© Flying Dr Pat
Explorer Patrick Peters is set to traverse the Greenland Ice Cap for the second time on 6 May.
In 2003, Patrick Peters attained the title of the first Luxembourger to reach the North Pole. In 2008, he traversed the Greenland Ice Cap for the first time, and is seeking to recreate the endeavour, starting Monday 6 May.
The expedition will cross the Ice Cap in full from south to north, as a preparatory expedition to an Antarctic traverse, which Peters is aiming to complete over the next couple of years. This year's expedition will cover a distance of 2,300km and can take anything from 30 to 45 days to complete. It follows a snow-kiting expedition completed in 2018, starting at Illulissat and ending at Qaanaaq.
Snow-kiting is what gives Peters his nickname of Flying Dr Pat.
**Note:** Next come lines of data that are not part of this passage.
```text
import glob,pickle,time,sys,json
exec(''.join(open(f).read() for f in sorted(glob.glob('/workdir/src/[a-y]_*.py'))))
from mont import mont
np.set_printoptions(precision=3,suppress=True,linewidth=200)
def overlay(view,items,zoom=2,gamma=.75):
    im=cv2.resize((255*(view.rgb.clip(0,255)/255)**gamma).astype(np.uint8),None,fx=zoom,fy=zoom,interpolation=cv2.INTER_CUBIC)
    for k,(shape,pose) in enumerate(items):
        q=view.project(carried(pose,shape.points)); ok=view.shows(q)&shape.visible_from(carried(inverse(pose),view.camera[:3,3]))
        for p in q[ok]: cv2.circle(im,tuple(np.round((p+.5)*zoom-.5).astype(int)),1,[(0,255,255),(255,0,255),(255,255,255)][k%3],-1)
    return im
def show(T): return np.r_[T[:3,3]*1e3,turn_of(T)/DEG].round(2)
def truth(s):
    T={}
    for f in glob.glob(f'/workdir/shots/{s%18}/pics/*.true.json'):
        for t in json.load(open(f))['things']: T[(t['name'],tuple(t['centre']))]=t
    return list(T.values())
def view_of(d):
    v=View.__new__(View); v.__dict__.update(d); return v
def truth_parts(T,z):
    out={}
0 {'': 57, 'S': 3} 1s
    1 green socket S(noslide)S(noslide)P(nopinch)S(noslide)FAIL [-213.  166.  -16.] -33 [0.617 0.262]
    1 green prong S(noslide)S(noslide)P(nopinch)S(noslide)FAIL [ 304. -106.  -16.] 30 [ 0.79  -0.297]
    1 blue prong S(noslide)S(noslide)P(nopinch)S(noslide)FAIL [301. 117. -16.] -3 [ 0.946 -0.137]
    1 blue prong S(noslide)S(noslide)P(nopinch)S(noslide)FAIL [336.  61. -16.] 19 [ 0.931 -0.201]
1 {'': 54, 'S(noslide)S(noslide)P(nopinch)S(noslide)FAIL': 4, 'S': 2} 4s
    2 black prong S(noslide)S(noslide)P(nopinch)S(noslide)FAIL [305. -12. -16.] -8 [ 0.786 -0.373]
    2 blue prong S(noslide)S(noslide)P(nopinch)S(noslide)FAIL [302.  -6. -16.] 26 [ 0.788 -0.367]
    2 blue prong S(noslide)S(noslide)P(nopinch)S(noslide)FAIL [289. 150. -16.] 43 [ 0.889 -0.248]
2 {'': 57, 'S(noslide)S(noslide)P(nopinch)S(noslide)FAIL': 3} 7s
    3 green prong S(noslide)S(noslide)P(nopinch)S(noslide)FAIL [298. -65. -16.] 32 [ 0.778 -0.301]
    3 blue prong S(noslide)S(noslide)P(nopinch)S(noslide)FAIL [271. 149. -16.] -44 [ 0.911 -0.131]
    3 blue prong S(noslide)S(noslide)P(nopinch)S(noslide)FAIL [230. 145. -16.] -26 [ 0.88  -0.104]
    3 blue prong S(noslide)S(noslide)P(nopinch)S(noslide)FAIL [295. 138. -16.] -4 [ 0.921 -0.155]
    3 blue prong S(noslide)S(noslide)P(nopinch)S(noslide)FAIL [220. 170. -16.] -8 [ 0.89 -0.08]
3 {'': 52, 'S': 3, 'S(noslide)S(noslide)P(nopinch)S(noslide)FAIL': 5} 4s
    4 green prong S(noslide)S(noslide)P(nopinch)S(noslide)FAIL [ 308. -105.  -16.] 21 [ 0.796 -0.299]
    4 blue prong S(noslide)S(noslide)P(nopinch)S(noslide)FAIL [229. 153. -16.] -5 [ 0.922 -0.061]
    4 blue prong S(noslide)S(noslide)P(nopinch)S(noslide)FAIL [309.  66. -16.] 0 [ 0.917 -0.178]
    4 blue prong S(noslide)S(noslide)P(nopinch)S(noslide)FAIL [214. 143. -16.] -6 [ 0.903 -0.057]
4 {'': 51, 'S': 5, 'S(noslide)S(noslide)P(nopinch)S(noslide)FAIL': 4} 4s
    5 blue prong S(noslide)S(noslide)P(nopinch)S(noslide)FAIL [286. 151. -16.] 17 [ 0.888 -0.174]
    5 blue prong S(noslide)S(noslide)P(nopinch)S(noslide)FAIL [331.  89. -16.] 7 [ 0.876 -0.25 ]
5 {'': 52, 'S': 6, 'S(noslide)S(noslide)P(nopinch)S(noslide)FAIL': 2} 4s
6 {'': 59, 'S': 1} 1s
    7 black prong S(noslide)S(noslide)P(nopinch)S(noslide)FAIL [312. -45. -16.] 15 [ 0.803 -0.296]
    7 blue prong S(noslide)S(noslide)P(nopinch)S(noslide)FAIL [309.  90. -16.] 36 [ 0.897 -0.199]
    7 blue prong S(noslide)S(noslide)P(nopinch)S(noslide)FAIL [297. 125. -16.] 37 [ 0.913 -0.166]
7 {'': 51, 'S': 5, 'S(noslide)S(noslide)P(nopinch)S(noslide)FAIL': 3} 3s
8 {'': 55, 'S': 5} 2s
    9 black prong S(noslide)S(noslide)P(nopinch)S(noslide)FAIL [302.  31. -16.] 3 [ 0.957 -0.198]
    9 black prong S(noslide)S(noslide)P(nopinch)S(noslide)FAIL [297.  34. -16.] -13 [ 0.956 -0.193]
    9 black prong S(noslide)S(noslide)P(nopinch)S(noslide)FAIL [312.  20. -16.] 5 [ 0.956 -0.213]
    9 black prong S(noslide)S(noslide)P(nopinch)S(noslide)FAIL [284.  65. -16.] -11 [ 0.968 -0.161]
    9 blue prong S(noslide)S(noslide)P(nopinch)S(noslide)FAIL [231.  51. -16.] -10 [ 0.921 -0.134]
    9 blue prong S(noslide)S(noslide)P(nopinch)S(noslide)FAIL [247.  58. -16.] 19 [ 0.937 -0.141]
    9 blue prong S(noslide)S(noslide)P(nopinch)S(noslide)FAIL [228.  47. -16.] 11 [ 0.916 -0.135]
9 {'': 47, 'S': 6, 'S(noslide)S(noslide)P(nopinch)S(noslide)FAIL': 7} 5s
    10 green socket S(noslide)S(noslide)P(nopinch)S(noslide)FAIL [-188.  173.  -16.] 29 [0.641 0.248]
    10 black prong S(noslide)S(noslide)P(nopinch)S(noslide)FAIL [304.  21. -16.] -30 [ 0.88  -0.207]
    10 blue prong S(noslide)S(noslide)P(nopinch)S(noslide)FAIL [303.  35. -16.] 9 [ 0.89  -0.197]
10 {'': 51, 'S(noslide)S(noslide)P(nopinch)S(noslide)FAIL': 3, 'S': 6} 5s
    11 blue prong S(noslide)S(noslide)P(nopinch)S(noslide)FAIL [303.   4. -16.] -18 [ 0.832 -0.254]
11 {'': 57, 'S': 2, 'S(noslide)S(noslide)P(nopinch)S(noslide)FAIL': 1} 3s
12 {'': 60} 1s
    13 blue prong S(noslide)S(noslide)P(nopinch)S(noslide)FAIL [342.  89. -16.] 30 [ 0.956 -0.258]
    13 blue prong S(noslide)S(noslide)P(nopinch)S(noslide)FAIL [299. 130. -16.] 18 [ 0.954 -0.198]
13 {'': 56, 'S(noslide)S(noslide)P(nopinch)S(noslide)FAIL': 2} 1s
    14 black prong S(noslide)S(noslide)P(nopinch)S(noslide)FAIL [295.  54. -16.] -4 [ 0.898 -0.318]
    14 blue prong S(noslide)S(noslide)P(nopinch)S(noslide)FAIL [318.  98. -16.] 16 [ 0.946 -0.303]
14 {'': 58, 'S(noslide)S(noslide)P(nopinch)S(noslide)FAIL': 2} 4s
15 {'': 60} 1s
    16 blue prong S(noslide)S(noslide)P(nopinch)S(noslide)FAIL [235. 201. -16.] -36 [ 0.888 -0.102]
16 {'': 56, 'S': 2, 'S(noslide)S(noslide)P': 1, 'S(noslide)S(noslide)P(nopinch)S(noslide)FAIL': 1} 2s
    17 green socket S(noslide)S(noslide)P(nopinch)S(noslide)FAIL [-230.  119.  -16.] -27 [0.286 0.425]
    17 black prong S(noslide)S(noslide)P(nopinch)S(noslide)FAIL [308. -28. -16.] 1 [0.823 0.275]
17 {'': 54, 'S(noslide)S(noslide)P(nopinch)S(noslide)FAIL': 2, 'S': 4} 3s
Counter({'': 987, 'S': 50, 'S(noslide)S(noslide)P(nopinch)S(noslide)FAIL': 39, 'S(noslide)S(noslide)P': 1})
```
A qualified orthopaedic surgeon, Peters started out mountaineering, before his ambitions grew to encompass ice-climbing and long-distance ski-touring. His dream is to traverse Antarctica, and is hoping to make this his next expedition in 2020/2021.
RTL Today had the opportunity to ask Peters a few questions ahead of his expedition.
RTL Today: How are the preparations going? Is there anything left to do before you take off?
Preparations are going fine. Most of the clothing and the snow equipment were sent via cargo at the beginning of March. The pharmacy and the essential toiletries kit have been finalised during this weekend,
Leading up to the expedition departure date the electronics will be revised and connected. We'll be testing the satellite connection, which will enable us to keep in touch with people back in Luxembourg with images and SMS. In parallel, I'm keeping up with physical preparation but will be tapering down what I'm doing in the week leading up to leaving in order to avoid injury.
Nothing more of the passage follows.